Exposing students to all the core specialties, plus electives, rotations can help an individual choose the medical specialty that's right for them. Often, students enter rotations with a particular specialty in mind. In such cases, rotations can be valuable as a way to affirm that they've made the right decision. Others may find they're not a right fit for the specialty they wanted. With that new knowledge, they can reassess and revise their plans and choose a specialty better suited to them.

Networking

By working closely with medical practitioners, students begin to build a network of professionals who can help to facilitate their future careers. One of the common requirements for a later residency is a letter of recommendation from a physician, and rotations present the ideal period in which to develop a relationship and make an impression that may lead to the acquisition of such a letter. Additional network connections made at this time can lead to employment opportunities in the same hospital or someplace known to a member of the network.

What are some challenges associated with clinical rotations?

With the transition from an academic to a clinical, the medical student is likely to encounter several challenges, the most common of which are:

Unfamiliar knowledge

Clinical rotations may introduce medical students to terms and concepts that their classroom material hasn't covered.

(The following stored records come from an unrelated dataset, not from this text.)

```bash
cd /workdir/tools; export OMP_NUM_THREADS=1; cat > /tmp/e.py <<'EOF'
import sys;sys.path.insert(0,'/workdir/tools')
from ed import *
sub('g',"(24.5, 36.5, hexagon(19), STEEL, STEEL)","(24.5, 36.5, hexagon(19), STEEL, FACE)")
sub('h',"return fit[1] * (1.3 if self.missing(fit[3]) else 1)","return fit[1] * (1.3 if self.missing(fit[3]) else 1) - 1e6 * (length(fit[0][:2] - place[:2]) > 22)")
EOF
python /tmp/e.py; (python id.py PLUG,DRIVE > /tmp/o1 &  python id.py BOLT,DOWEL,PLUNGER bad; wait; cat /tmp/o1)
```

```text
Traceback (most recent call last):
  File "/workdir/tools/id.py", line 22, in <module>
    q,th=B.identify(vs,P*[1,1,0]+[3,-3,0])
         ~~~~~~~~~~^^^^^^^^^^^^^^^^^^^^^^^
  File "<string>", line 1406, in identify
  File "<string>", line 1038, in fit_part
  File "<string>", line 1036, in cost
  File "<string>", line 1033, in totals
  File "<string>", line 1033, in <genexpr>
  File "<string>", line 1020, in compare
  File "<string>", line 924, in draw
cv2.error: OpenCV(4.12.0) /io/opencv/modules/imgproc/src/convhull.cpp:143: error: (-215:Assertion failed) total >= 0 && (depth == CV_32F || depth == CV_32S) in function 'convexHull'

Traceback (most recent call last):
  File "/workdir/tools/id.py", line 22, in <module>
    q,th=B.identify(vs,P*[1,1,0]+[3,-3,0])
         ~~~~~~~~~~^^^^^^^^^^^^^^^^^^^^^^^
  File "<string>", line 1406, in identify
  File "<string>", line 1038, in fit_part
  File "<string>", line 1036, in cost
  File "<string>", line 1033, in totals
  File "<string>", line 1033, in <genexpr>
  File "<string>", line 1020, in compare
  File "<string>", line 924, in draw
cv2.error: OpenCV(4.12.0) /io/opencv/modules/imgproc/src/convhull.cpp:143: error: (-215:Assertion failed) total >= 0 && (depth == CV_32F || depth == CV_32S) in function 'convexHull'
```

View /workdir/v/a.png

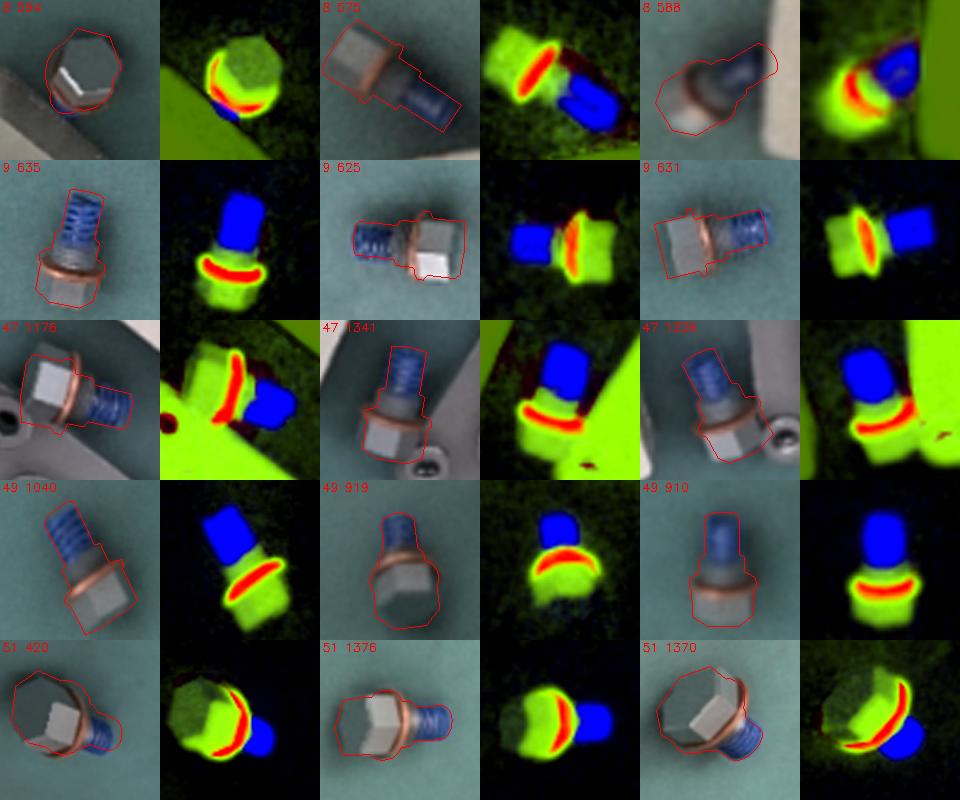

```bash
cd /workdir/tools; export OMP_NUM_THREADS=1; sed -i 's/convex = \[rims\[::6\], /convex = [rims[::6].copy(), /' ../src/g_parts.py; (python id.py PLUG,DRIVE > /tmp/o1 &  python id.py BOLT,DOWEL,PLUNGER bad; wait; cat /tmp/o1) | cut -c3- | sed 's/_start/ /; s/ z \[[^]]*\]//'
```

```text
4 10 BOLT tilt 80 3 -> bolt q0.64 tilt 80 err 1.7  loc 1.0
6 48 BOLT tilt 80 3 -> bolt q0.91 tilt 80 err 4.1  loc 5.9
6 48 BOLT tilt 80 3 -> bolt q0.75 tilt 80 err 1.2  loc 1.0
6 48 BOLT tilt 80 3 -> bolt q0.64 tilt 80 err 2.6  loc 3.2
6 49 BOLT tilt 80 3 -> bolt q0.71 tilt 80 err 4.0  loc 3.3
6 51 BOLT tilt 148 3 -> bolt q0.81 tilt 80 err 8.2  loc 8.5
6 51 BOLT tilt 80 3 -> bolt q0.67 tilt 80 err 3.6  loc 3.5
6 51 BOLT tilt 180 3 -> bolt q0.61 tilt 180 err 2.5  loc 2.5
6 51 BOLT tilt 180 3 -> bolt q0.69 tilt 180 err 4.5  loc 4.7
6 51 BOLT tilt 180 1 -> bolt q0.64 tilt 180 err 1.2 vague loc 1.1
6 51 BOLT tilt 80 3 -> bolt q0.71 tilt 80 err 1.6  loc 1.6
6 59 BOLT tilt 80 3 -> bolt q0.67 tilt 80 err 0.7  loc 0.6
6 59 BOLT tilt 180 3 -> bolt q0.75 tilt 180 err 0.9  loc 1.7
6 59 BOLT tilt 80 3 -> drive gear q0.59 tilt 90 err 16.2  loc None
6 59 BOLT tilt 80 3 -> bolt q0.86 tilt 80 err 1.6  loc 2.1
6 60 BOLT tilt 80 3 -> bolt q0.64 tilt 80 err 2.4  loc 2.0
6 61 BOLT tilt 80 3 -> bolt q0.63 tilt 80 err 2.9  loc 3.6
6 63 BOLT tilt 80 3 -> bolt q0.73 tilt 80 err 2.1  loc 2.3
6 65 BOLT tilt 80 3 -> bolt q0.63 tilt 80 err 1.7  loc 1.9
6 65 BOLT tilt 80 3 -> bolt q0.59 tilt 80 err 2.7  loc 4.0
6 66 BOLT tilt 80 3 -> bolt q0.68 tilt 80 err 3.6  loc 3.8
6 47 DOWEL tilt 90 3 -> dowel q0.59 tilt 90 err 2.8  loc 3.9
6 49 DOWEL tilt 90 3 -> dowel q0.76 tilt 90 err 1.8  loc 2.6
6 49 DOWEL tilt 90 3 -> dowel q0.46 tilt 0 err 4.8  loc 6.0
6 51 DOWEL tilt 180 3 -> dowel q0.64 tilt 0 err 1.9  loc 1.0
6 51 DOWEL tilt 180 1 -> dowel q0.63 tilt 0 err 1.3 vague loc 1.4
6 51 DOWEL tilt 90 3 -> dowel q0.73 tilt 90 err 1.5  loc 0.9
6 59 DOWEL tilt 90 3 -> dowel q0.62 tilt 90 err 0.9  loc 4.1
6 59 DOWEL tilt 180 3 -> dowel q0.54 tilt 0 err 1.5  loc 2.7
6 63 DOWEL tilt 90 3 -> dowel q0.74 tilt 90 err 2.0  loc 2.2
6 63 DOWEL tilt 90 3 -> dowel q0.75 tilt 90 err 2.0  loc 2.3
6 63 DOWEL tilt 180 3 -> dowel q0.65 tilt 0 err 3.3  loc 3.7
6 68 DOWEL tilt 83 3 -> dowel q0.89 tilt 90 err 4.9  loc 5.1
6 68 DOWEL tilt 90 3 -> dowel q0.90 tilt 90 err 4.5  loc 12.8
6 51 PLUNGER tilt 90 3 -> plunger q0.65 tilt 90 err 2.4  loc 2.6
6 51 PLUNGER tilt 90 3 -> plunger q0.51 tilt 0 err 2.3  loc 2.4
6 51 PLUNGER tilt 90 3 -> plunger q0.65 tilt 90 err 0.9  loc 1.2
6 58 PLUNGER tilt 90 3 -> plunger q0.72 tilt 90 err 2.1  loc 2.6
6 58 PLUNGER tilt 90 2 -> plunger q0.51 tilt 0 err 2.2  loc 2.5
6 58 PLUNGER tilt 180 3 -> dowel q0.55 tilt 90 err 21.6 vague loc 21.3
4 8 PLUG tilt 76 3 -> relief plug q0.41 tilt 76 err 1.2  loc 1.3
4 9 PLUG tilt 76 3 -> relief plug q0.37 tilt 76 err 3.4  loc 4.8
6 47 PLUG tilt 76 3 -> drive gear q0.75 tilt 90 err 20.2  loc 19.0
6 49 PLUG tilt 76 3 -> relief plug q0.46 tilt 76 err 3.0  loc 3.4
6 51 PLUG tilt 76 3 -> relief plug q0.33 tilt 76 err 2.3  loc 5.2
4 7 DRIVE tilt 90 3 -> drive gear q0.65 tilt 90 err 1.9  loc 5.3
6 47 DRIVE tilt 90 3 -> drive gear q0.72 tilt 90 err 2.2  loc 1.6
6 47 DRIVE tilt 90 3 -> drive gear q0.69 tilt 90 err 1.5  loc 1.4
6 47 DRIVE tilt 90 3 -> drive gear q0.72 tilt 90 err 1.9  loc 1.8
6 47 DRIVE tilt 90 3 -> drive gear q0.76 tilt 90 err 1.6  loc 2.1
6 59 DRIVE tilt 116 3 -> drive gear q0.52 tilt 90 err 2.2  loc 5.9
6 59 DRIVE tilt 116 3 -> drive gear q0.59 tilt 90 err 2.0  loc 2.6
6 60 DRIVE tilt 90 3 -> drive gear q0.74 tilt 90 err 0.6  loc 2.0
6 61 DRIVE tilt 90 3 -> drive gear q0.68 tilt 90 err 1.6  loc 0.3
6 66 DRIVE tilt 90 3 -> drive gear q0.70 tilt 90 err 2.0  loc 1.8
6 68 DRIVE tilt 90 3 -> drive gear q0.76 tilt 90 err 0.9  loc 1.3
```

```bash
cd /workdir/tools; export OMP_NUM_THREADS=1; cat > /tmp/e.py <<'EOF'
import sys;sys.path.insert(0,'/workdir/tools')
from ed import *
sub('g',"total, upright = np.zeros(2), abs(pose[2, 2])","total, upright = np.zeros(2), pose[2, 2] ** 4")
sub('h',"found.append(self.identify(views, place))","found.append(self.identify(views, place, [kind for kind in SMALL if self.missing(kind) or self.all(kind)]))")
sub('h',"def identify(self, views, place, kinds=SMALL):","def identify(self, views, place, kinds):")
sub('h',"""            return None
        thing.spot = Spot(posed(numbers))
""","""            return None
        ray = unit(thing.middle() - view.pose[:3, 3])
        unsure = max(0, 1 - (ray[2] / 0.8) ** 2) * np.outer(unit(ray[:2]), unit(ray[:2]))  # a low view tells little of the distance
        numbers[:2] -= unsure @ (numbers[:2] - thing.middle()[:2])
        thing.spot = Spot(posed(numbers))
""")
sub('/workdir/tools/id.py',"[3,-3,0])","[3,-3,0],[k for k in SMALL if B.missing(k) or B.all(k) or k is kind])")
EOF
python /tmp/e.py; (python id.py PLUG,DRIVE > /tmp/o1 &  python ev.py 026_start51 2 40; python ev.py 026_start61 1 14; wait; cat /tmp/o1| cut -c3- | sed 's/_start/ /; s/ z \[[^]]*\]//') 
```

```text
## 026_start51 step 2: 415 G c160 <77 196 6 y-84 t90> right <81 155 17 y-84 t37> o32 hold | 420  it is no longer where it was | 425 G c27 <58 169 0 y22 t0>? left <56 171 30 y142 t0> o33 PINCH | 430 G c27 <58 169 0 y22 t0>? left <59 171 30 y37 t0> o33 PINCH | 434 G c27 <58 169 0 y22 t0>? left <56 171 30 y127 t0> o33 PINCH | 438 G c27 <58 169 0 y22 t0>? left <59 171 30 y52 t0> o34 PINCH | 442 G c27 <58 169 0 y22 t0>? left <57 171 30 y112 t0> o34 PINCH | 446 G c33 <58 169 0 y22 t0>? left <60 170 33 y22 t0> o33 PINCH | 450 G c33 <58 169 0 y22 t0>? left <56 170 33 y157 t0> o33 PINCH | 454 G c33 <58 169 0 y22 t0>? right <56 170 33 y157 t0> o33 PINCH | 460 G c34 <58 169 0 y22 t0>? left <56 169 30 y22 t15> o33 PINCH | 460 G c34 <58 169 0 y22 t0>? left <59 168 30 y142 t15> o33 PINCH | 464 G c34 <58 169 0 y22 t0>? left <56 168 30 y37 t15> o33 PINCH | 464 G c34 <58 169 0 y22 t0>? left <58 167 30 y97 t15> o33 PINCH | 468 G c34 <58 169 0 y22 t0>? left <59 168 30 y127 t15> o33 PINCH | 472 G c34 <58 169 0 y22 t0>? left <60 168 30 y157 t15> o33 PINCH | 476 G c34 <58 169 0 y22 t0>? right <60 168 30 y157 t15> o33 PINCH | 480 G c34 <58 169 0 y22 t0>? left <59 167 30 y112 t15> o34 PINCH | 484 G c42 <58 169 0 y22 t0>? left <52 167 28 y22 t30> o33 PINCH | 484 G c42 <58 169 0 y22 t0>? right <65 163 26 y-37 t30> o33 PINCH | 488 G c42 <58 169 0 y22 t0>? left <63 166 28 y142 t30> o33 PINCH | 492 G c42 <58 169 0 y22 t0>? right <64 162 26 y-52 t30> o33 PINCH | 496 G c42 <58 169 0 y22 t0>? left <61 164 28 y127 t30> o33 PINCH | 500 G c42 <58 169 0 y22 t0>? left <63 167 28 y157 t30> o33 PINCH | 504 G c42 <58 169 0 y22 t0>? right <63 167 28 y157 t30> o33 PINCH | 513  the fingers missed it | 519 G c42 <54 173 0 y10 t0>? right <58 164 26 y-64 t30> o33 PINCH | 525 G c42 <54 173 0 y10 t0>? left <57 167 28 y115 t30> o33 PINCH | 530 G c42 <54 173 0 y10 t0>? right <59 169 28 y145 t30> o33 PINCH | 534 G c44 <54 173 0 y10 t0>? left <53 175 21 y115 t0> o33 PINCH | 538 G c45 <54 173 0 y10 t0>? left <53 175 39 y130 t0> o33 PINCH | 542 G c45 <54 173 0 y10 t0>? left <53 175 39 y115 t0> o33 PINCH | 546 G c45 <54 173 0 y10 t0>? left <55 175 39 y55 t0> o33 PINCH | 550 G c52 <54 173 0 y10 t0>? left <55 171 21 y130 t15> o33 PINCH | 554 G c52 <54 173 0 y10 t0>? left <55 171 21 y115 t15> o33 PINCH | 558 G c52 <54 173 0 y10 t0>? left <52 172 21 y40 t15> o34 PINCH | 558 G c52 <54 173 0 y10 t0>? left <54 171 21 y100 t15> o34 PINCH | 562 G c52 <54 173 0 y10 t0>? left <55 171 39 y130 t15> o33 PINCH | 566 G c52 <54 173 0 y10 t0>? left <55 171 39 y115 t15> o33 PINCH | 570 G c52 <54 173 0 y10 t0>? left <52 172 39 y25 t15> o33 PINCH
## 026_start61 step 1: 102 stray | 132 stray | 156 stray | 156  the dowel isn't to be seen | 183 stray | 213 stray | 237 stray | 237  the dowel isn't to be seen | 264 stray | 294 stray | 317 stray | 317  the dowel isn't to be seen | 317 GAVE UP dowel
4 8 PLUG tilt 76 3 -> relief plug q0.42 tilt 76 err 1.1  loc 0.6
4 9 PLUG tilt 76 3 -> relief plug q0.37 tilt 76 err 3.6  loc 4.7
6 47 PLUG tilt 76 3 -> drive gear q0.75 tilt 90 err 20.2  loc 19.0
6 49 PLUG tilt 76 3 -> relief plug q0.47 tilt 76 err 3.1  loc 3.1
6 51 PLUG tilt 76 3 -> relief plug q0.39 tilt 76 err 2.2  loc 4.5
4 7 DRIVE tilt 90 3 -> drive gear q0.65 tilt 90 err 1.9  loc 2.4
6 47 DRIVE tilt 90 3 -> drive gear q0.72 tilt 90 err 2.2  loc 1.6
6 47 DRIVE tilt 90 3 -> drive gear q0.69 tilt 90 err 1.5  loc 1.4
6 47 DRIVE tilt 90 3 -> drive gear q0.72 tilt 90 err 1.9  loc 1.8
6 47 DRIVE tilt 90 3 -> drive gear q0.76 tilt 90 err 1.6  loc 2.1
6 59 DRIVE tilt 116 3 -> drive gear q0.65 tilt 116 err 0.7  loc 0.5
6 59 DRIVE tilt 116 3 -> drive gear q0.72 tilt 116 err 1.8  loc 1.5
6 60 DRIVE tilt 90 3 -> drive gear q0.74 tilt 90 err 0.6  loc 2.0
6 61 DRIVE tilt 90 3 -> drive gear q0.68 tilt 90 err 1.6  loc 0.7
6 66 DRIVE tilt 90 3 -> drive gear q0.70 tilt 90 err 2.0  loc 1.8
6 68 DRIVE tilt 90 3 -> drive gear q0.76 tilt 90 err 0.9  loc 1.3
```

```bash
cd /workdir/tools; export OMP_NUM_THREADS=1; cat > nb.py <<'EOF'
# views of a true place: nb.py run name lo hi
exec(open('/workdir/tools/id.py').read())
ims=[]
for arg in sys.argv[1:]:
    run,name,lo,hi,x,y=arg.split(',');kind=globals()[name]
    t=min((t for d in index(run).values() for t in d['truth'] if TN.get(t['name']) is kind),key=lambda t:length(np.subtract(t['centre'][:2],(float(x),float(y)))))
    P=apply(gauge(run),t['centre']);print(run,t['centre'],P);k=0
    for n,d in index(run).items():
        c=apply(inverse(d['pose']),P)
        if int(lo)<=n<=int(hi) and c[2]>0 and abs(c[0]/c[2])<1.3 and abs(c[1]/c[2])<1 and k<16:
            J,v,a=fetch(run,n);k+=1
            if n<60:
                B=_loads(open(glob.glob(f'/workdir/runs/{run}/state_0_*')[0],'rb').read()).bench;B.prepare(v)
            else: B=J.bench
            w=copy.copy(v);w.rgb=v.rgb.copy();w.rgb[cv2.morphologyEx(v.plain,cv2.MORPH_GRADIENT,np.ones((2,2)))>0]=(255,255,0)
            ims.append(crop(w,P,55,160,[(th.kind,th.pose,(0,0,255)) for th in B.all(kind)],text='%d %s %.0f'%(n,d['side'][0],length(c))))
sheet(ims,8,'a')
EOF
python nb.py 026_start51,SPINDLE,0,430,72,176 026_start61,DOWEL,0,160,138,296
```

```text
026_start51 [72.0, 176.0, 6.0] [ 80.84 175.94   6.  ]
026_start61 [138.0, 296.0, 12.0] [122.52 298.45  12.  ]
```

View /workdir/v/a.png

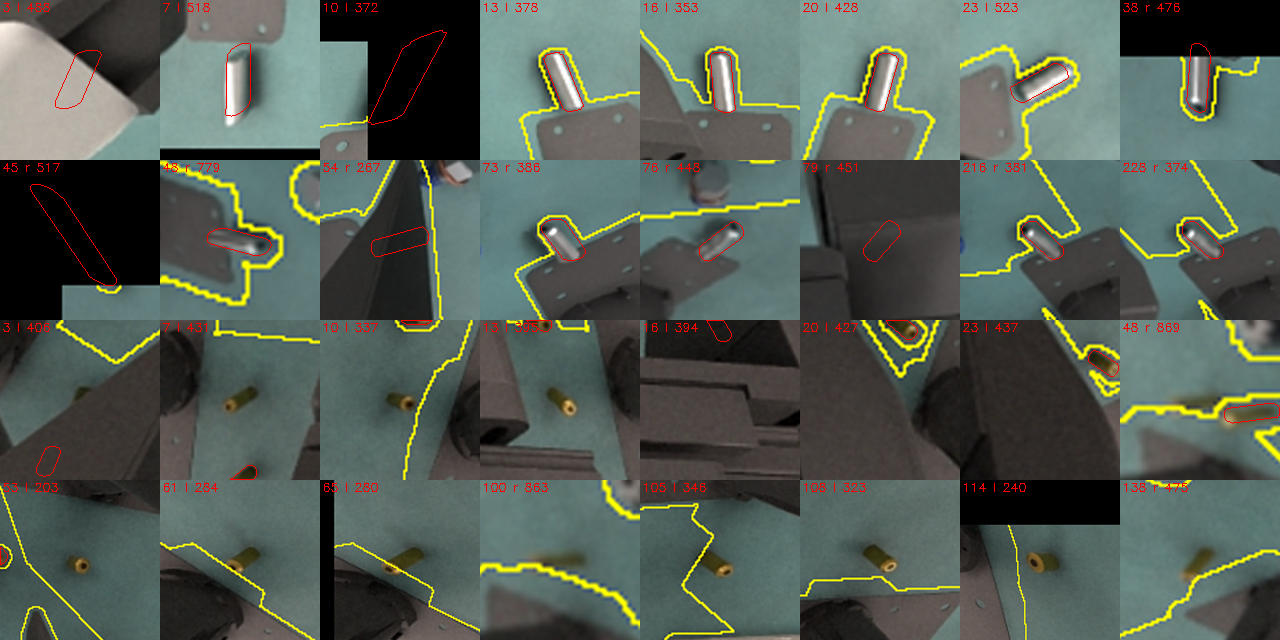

One of these bits of unfamiliar knowledge is the large number of initialisms used in clinical settings, which often function as shorthand in patient histories, examinations, impressions and plans. Another is the range of less-common diagnoses and diagnostic tests they may encounter. In either case, it's a good idea for students to take notes as they go through their rotations, which can familiarize them with the new knowledge and prepare them for the next time it arises in a clinic.

Stress

Though clinical rotations can be rewarding, they can also put significant pressure on the student. Aside from dealing with the unfamiliarity of a clinical setting, there's also the necessity of preparing for shelf exams—year-three assessments of a student's familiarity and application of medical knowledge in a clinical setting. To keep from being overwhelmed, try to establish and keep to a system that balances study, rotations, personal obligations and recreation. Compartmentalizing the facets of your life as a medical student can help you more easily set priorities and shift mentally into the appropriate modes of behavior.

Related: Tips on How to Get Rid of Nerves and Feel More Confident

Emotional experiences

Part of treating people with illnesses or injuries is encountering instances when treatment doesn't succeed. Such times can be inherently challenging, especially so if you've established a bond with the patient. To handle these moments as a professional, it's essential to acknowledge that you did what you could to help the patient. On a personal level, it's appropriate to express sorrow, which can help you overcome feelings of grief. You might also consider seeking guidance from others, particularly attending physicians and residents, who have more experience in dealing with these situations.

How can you succeed in your clinical rotations?

Learning more about your patients' conditions is a good way to succeed in your clinical rotation. After getting to understand their symptoms, seek information that can contribute to their treatment. Not only can this benefit the patient, but it also helps you to think and work like a practitioner. Here are some more tips to help you succeed during your clinical rotations:

  • Interact with attending physicians. Your clinical rotations put you in contact with professionals in various specialties. Speaking with them, asking them questions and observing them as they work can provide you with invaluable knowledge that's unlikely to be accessible otherwise.

  • Interact with patients. As a medical student, you're likely to deal with fewer patients than residents and physicians, making it easier to learn about the specific condition of each. Understanding the variables unique to every patient can help you better understand diagnoses.

  • Interact with residents. They have more experience than you and are likely more accessible than the attending physician. Ask them for feedback on your clinical decision-making skills and guidance on how to improve.